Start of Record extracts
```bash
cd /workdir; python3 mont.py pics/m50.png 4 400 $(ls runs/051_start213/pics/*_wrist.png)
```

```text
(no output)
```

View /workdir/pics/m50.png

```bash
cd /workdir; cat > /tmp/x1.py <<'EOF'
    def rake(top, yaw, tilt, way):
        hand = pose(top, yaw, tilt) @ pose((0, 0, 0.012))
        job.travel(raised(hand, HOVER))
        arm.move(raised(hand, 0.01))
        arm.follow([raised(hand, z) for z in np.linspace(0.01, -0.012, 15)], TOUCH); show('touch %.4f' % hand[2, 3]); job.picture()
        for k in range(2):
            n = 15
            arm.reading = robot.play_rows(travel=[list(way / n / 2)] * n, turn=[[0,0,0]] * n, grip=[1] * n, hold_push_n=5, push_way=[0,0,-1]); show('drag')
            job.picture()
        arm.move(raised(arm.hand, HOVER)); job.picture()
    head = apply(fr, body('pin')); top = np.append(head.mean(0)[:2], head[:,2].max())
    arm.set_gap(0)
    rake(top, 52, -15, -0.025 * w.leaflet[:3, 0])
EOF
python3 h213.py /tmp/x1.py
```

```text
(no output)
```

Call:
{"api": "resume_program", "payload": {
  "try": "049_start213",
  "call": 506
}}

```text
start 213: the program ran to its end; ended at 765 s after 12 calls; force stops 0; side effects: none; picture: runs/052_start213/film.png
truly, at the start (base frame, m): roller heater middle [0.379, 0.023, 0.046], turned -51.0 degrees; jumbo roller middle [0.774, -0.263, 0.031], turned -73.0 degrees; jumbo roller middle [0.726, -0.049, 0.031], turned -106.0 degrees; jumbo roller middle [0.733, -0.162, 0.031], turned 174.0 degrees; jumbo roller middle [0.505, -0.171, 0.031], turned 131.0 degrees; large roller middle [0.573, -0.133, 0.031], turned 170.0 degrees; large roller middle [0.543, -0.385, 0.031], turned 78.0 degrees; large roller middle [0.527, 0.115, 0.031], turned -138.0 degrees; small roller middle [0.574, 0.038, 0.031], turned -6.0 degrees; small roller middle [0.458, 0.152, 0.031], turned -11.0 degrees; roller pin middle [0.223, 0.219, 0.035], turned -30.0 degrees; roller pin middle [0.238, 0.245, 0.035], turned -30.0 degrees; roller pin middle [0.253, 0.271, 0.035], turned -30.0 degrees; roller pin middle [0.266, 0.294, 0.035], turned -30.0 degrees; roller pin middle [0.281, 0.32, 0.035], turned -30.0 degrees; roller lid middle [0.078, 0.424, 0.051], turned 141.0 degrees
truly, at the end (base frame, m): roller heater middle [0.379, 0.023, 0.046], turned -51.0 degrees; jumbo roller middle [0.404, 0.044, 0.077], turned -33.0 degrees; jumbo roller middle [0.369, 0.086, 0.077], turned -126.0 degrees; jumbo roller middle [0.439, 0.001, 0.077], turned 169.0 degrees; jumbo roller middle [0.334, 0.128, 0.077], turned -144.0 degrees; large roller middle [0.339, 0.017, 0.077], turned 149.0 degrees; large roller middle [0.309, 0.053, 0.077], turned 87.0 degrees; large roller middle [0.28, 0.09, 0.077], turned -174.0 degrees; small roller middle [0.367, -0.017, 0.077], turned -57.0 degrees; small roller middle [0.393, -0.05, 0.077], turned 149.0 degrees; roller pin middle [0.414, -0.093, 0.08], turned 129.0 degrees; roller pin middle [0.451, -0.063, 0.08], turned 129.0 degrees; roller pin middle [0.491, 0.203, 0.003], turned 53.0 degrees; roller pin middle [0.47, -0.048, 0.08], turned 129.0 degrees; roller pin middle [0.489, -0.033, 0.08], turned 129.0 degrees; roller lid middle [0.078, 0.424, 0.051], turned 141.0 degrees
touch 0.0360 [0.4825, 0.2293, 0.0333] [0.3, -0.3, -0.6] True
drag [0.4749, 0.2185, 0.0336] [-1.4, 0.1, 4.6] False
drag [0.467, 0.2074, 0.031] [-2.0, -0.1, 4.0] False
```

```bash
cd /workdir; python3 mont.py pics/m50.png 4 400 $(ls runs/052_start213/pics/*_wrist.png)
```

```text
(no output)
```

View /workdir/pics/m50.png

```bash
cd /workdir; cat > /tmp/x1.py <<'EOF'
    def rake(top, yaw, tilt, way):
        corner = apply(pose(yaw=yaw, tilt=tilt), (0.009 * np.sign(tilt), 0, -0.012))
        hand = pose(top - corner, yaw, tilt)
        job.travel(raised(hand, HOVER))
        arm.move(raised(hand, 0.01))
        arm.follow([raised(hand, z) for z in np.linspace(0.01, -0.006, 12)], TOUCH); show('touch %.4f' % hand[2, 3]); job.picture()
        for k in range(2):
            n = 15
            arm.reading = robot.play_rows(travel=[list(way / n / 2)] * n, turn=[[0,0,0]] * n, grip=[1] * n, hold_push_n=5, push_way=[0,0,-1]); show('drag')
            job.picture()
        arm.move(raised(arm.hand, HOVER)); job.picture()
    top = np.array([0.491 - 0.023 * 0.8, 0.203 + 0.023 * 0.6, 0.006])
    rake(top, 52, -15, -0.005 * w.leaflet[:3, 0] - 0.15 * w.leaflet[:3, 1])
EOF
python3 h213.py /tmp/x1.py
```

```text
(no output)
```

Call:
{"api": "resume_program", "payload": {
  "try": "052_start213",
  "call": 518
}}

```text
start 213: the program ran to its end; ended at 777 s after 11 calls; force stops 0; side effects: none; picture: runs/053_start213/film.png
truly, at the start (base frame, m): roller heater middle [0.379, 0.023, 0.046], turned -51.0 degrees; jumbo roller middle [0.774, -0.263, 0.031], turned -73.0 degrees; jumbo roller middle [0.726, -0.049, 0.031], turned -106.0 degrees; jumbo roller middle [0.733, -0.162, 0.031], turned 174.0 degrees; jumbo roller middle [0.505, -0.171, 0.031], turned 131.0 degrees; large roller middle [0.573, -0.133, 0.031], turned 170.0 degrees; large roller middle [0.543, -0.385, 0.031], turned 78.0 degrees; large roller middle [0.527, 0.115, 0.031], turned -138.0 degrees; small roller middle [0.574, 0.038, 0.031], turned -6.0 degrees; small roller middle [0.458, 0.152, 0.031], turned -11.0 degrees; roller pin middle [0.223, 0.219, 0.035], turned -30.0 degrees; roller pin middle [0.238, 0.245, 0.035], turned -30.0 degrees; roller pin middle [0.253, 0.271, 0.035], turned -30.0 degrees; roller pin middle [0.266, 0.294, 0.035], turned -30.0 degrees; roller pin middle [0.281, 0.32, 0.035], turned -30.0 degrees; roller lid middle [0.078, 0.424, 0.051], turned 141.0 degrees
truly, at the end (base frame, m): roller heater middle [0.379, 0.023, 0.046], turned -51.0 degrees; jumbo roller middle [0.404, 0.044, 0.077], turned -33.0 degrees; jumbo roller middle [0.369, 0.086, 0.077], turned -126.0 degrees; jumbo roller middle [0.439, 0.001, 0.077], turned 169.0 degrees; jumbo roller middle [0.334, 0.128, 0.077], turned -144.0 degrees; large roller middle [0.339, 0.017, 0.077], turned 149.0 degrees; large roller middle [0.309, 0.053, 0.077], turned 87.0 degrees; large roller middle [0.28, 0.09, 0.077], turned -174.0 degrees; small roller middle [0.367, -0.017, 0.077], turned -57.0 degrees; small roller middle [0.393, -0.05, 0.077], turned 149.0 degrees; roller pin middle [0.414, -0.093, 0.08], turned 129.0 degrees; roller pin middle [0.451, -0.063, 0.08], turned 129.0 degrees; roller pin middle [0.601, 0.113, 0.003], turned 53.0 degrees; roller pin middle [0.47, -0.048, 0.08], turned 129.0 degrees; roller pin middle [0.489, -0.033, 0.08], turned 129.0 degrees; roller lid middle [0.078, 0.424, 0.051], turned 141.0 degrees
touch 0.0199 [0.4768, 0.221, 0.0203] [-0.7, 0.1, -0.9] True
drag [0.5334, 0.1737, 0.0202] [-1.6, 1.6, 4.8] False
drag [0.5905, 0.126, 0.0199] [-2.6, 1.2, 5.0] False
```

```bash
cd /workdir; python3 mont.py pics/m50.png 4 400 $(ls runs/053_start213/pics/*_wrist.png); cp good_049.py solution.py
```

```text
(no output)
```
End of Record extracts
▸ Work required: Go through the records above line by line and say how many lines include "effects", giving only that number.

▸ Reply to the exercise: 2